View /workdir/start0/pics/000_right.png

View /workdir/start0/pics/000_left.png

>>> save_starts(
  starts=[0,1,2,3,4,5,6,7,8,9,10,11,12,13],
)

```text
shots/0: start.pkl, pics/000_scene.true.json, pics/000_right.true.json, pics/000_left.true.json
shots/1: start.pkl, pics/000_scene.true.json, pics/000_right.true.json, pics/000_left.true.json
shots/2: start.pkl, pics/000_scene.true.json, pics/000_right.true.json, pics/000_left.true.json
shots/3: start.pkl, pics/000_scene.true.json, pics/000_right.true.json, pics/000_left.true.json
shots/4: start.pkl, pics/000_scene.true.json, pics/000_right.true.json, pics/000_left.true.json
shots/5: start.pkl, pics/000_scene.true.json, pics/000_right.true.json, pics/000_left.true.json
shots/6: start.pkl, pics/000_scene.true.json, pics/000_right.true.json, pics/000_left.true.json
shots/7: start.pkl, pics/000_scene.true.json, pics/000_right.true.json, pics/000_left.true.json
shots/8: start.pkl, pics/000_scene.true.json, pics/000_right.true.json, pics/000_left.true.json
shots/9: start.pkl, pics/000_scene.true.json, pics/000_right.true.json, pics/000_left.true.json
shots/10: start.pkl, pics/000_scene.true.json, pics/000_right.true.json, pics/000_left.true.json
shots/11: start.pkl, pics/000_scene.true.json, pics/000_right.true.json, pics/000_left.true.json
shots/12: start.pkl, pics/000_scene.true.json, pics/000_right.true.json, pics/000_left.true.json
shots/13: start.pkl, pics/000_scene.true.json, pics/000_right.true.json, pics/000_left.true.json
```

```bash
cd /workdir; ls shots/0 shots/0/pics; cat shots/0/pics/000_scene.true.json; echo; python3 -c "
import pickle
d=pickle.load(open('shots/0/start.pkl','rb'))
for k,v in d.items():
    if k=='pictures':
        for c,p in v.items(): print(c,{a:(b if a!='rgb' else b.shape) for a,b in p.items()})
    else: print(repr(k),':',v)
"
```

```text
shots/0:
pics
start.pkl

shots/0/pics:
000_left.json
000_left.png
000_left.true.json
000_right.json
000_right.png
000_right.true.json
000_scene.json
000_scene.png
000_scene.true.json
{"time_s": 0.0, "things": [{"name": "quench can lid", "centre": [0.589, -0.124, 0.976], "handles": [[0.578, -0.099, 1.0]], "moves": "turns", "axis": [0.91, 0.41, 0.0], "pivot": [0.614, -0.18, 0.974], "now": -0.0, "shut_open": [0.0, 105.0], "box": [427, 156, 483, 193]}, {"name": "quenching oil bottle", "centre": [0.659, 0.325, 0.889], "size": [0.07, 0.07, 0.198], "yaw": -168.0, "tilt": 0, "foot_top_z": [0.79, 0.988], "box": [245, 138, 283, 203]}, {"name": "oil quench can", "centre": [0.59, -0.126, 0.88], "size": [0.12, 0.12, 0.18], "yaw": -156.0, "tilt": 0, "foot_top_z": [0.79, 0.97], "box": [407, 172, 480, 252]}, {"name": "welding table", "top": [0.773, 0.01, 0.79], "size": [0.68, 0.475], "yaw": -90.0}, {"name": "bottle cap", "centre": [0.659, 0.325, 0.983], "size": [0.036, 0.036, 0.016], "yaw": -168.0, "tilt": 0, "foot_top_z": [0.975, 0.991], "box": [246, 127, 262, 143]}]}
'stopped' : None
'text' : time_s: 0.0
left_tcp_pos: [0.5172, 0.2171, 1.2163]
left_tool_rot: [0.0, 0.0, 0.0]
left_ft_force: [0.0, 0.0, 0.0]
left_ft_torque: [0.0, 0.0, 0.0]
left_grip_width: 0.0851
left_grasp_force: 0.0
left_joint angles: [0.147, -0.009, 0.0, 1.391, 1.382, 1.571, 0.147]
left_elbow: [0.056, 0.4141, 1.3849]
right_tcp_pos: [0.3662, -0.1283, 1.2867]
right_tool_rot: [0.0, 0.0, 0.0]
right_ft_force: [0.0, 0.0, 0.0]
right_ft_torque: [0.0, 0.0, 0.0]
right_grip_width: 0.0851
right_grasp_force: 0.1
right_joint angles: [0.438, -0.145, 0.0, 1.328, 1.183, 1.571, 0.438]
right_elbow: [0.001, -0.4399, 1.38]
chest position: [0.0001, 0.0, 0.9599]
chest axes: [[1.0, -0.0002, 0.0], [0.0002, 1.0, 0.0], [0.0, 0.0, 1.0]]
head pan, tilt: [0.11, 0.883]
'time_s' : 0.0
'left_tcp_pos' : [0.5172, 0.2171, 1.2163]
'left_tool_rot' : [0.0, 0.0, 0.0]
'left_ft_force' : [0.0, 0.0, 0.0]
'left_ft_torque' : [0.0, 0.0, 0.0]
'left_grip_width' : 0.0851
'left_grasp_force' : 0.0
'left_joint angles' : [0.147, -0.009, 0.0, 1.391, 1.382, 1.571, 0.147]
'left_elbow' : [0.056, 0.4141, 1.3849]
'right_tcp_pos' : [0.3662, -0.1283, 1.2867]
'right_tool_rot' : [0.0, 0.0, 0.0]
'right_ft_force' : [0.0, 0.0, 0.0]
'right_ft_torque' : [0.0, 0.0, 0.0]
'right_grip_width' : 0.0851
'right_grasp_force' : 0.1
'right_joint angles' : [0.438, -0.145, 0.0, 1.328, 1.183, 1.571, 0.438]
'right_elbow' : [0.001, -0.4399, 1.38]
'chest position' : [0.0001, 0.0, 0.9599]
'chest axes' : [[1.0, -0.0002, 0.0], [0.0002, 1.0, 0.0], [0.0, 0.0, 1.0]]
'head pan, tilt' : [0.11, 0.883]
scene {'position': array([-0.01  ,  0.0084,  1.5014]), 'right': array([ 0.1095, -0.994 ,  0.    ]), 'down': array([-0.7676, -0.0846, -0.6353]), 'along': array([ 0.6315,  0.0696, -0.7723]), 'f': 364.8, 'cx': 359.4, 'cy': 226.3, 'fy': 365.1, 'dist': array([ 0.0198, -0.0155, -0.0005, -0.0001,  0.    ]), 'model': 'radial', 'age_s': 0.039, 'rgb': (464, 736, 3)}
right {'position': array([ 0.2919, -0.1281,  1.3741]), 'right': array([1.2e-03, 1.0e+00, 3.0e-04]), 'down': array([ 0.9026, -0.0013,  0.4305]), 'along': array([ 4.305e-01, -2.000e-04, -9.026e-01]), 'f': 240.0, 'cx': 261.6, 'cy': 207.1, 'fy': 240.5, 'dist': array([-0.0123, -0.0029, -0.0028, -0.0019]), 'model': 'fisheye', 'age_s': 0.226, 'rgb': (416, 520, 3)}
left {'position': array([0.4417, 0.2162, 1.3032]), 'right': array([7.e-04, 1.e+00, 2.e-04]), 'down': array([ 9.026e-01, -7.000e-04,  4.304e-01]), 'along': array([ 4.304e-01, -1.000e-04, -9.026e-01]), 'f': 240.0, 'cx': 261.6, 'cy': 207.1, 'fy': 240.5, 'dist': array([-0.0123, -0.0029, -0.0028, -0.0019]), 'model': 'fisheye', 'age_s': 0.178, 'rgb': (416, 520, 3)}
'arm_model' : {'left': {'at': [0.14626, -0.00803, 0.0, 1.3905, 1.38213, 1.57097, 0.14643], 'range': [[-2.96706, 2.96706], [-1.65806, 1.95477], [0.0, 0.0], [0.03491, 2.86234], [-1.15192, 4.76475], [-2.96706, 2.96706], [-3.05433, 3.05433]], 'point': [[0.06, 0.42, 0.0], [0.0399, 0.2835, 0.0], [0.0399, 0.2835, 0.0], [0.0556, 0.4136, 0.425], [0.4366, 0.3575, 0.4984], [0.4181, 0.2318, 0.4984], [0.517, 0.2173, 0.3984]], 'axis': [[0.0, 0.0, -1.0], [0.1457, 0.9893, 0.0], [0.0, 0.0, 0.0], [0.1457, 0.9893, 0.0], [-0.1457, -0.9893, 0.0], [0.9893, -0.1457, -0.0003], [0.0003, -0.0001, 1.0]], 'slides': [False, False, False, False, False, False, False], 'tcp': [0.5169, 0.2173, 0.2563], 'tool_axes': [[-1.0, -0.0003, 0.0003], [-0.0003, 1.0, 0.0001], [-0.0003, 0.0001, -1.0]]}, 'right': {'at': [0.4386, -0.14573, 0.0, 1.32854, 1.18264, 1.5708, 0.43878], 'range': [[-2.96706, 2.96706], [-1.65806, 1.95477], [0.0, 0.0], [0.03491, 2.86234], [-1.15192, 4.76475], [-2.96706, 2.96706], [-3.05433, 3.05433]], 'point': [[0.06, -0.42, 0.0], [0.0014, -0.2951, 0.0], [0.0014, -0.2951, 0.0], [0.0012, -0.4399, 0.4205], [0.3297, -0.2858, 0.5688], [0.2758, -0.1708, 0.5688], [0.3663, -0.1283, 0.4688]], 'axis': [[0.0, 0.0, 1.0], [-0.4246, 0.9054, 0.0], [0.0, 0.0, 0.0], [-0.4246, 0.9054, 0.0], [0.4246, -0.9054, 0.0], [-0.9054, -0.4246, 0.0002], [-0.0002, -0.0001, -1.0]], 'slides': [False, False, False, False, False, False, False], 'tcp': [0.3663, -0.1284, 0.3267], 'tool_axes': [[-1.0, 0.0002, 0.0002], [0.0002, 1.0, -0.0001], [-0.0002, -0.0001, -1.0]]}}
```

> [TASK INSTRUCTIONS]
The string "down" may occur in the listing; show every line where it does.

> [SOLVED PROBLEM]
scene {'position': array([-0.01  ,  0.0084,  1.5014]), 'right': array([ 0.1095, -0.994 ,  0.    ]), 'down': array([-0.7676, -0.0846, -0.6353]), 'along': array([ 0.6315,  0.0696, -0.7723]), 'f': 364.8, 'cx': 359.4, 'cy': 226.3, 'fy': 365.1, 'dist': array([ 0.0198, -0.0155, -0.0005, -0.0001,  0.    ]), 'model': 'radial', 'age_s': 0.039, 'rgb': (464, 736, 3)}
right {'position': array([ 0.2919, -0.1281,  1.3741]), 'right': array([1.2e-03, 1.0e+00, 3.0e-04]), 'down': array([ 0.9026, -0.0013,  0.4305]), 'along': array([ 4.305e-01, -2.000e-04, -9.026e-01]), 'f': 240.0, 'cx': 261.6, 'cy': 207.1, 'fy': 240.5, 'dist': array([-0.0123, -0.0029, -0.0028, -0.0019]), 'model': 'fisheye', 'age_s': 0.226, 'rgb': (416, 520, 3)}
left {'position': array([0.4417, 0.2162, 1.3032]), 'right': array([7.e-04, 1.e+00, 2.e-04]), 'down': array([ 9.026e-01, -7.000e-04,  4.304e-01]), 'along': array([ 4.304e-01, -1.000e-04, -9.026e-01]), 'f': 240.0, 'cx': 261.6, 'cy': 207.1, 'fy': 240.5, 'dist': array([-0.0123, -0.0029, -0.0028, -0.0019]), 'model': 'fisheye', 'age_s': 0.178, 'rgb': (416, 520, 3)}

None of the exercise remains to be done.